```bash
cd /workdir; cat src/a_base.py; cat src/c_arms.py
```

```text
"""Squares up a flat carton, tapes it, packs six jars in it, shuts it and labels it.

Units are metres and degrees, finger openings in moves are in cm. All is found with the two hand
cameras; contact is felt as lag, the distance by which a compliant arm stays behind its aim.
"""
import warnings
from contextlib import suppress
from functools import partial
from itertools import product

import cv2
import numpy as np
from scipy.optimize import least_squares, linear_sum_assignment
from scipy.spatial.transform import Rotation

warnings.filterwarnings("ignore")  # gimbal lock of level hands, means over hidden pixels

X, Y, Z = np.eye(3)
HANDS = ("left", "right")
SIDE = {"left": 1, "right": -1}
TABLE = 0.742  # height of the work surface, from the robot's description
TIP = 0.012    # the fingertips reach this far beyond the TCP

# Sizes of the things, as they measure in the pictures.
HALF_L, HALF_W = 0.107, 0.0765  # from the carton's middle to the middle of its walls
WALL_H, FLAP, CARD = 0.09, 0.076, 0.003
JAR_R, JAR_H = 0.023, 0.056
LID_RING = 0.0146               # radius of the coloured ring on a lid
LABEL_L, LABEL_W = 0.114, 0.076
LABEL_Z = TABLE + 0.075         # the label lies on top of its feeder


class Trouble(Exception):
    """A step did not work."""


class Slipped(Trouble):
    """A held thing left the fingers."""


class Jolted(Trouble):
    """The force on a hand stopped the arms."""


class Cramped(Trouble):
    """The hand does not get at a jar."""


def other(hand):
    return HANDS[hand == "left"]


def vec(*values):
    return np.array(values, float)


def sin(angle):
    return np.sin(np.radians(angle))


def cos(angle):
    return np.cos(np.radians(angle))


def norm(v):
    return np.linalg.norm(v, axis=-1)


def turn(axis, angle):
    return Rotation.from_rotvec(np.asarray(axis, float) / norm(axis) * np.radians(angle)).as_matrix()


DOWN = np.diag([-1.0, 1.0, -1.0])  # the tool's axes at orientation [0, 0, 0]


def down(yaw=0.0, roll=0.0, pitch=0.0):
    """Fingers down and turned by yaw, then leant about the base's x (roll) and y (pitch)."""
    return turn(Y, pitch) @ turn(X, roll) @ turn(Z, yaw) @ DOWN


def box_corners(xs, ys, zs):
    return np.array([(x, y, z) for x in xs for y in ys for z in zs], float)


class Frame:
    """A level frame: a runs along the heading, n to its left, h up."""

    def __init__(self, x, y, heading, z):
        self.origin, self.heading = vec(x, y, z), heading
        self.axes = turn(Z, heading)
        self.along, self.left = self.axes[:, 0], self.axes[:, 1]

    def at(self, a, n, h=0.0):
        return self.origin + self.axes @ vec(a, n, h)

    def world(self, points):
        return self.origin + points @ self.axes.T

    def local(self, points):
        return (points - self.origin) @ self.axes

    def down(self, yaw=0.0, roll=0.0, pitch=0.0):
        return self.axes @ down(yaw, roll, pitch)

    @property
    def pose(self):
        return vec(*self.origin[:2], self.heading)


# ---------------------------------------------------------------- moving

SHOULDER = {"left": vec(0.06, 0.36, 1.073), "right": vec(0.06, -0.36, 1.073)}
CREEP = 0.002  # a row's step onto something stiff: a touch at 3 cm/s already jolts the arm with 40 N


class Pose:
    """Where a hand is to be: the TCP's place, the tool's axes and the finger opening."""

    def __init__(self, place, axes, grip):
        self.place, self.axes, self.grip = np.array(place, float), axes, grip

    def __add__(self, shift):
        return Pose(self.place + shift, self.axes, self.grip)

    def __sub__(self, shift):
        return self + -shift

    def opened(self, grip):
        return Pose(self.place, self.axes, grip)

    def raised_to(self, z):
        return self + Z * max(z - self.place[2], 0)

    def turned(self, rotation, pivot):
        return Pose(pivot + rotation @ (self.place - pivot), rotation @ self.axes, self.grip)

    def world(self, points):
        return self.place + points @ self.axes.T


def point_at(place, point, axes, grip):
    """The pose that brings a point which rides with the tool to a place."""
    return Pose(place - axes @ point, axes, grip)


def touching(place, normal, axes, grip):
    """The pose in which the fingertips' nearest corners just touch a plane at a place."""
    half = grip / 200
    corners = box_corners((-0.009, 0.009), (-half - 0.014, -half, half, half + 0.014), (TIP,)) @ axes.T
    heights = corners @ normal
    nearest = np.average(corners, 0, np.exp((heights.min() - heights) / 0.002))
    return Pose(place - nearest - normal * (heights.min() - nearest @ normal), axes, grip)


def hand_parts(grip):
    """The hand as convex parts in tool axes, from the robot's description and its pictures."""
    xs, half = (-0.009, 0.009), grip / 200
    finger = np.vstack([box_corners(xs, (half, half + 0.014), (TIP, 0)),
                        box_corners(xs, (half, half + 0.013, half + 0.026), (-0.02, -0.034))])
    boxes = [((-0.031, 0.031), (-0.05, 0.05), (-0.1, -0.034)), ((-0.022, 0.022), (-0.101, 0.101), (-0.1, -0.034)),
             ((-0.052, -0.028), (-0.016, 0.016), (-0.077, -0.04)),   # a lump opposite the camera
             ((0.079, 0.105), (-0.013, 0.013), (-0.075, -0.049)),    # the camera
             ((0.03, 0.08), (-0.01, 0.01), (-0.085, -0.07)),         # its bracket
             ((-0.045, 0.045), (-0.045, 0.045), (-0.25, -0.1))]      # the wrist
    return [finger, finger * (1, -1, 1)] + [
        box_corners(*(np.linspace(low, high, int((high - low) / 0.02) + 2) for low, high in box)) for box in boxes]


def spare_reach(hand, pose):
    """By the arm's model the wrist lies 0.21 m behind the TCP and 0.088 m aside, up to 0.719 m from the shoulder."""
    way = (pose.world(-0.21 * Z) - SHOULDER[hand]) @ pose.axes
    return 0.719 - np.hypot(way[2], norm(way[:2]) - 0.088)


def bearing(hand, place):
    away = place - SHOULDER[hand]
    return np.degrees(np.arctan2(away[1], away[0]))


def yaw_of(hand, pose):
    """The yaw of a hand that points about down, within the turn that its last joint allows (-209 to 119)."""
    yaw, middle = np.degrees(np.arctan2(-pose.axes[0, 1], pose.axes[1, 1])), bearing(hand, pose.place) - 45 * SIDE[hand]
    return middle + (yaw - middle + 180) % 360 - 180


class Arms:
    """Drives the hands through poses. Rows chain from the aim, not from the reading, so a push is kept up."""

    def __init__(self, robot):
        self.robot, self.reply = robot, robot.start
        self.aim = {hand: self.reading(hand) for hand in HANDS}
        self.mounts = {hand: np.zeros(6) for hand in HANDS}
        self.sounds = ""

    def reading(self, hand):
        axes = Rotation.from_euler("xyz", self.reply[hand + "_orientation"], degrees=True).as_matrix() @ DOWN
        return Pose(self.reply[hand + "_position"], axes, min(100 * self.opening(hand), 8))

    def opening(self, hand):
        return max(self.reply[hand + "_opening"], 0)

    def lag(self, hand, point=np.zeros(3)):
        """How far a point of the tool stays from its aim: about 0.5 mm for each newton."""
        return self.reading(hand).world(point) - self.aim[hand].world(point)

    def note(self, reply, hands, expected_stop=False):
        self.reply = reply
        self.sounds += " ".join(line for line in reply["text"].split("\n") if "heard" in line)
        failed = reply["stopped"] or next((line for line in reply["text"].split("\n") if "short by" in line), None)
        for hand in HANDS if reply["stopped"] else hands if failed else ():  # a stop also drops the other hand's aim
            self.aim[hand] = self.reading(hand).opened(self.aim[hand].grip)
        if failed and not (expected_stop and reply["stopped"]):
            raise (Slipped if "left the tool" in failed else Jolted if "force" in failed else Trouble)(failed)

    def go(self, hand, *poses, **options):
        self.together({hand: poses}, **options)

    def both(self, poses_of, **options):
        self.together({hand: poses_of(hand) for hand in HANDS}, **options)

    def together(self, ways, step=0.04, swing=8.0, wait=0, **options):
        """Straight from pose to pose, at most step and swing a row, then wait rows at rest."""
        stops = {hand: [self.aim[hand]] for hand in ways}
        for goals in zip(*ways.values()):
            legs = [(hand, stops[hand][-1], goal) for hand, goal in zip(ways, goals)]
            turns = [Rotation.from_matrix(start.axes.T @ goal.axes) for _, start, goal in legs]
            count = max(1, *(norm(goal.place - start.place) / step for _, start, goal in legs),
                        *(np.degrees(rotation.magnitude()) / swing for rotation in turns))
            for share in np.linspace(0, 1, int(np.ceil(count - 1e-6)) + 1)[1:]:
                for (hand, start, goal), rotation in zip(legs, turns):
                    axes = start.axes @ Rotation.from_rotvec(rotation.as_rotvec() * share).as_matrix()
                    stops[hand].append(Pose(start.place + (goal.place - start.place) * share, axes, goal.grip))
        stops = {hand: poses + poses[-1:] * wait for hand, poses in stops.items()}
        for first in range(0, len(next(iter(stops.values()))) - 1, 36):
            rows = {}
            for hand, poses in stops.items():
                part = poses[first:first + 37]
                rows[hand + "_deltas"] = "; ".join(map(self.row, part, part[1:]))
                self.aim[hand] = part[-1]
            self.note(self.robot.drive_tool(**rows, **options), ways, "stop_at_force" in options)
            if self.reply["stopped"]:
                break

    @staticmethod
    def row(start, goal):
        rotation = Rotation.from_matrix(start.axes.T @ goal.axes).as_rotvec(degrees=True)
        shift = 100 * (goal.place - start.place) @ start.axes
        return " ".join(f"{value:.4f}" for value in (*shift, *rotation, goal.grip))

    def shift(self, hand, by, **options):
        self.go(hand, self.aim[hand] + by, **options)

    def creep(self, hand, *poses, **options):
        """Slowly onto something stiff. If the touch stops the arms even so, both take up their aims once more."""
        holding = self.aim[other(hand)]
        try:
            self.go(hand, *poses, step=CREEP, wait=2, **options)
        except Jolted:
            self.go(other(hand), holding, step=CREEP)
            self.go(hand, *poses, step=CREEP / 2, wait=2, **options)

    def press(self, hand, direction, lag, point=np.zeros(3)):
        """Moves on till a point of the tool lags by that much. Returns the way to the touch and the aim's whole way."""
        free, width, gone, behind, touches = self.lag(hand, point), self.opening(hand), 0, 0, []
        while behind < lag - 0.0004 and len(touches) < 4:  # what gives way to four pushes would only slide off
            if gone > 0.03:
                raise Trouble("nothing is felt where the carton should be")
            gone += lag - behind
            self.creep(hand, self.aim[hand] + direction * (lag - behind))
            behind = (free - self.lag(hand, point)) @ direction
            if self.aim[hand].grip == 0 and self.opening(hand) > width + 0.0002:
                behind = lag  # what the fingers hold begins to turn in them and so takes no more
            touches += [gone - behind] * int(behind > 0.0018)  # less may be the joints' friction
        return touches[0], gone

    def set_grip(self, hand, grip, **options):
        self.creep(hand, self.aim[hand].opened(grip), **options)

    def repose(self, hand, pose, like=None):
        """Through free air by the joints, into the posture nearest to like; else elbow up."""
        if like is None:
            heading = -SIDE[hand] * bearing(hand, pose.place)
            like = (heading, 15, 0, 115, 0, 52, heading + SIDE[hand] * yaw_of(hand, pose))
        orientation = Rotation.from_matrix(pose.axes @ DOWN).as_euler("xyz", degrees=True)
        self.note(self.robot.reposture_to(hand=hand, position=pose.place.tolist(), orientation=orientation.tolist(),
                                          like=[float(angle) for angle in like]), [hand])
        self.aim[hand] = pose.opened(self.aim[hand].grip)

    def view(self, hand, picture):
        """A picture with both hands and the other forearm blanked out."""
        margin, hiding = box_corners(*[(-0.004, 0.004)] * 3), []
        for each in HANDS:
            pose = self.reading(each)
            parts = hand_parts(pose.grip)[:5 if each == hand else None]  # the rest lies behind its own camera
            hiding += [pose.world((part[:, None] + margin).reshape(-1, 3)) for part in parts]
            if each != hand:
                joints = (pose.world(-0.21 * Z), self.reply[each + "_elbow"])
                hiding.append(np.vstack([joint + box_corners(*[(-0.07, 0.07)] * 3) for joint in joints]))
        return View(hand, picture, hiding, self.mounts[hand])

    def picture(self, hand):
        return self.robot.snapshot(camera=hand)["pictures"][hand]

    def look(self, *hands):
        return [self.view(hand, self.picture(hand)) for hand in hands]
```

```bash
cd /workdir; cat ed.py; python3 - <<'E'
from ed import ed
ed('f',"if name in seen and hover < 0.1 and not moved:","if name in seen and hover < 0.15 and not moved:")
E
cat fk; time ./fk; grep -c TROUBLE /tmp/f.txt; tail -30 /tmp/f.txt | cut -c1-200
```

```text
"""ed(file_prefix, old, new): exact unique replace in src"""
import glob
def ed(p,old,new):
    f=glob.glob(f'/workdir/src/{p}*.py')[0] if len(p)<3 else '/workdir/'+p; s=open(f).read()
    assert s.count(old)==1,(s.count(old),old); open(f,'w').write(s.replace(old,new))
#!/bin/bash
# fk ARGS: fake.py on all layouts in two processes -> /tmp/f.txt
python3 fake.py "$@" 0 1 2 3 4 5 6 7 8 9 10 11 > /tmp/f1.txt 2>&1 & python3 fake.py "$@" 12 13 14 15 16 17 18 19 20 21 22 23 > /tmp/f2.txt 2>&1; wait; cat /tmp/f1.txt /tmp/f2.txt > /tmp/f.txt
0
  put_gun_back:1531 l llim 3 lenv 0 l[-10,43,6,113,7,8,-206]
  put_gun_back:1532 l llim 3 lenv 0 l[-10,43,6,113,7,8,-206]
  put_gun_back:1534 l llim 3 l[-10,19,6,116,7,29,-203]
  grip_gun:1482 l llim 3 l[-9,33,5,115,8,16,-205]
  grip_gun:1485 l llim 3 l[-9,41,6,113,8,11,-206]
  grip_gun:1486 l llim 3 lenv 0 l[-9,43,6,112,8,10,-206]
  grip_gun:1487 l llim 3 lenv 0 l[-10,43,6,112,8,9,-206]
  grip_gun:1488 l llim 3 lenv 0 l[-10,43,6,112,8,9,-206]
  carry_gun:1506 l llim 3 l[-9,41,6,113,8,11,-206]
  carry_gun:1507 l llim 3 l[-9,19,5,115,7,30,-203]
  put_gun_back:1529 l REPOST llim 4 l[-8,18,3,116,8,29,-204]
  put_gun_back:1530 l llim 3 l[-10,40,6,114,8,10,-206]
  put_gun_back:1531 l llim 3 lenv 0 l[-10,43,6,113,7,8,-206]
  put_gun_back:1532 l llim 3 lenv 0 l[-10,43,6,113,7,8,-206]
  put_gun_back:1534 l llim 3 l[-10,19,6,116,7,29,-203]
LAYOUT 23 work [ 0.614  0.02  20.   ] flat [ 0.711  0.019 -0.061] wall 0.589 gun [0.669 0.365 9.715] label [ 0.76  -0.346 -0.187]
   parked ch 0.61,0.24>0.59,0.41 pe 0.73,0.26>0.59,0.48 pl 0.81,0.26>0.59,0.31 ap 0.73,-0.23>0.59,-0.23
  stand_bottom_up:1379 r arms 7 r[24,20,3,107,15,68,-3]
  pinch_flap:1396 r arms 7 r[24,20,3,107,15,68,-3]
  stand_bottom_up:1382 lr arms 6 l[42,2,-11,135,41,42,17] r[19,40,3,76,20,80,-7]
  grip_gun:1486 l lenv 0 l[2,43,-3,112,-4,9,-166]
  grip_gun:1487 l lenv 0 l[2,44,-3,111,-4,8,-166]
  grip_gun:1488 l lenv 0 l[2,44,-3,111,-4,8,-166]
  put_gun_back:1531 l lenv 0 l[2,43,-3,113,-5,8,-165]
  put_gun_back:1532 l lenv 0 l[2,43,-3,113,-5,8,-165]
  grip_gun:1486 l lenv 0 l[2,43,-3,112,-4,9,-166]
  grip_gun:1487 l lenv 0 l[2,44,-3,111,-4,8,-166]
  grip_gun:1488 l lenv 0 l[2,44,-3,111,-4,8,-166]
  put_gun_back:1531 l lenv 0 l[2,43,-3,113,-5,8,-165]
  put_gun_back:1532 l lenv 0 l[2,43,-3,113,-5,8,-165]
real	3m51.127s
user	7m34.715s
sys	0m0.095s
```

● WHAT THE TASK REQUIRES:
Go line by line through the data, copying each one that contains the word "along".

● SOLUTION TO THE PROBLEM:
    """A level frame: a runs along the heading, n to its left, h up."""
        self.along, self.left = self.axes[:, 0], self.axes[:, 1]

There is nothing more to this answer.